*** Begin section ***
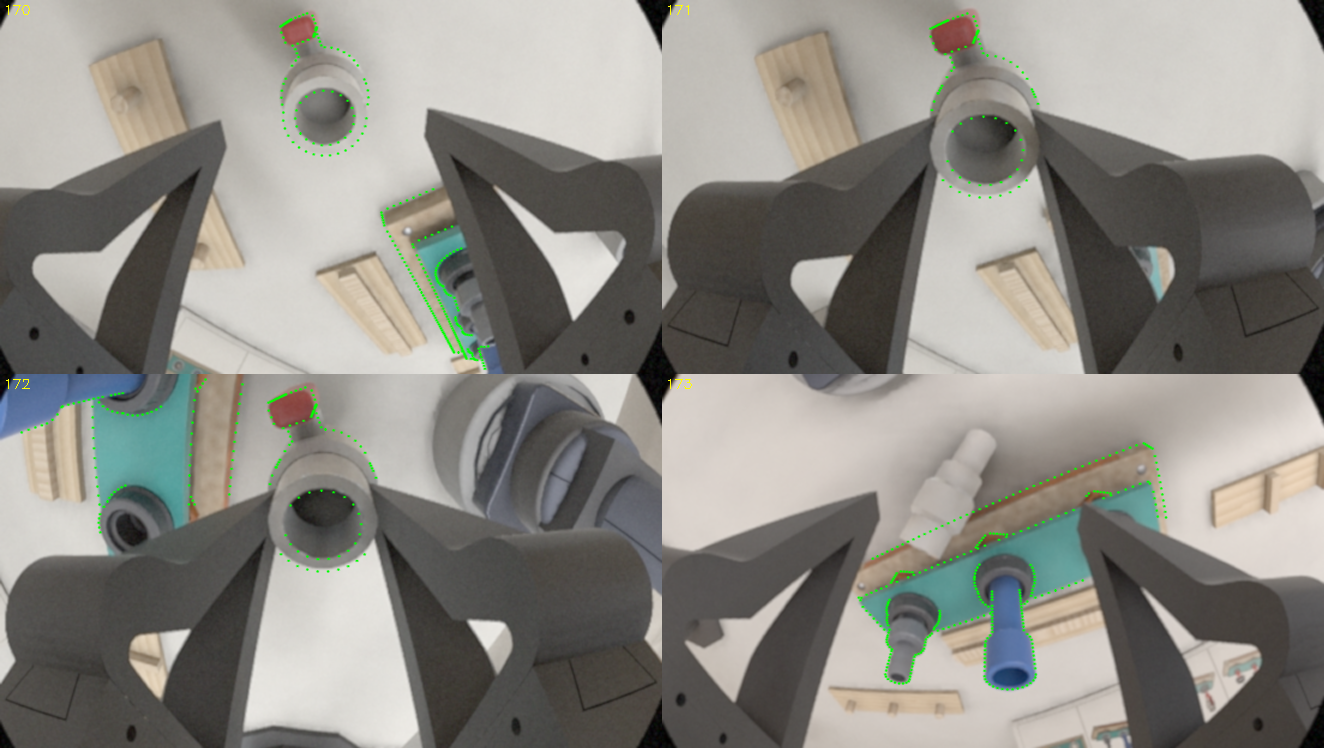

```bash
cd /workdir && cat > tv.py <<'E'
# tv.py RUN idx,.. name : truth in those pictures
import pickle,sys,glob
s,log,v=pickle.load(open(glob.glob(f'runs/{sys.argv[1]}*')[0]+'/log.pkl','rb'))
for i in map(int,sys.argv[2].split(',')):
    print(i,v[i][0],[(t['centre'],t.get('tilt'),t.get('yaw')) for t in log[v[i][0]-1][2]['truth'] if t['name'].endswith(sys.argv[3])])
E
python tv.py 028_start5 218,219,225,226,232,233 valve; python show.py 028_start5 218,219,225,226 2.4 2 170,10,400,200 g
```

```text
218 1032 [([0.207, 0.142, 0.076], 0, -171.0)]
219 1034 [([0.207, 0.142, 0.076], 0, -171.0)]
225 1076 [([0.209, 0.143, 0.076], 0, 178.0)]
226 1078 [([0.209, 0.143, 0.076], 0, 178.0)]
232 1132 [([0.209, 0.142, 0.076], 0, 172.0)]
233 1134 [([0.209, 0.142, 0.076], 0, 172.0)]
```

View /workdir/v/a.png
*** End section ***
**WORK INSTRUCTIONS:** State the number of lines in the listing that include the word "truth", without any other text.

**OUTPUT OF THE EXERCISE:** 2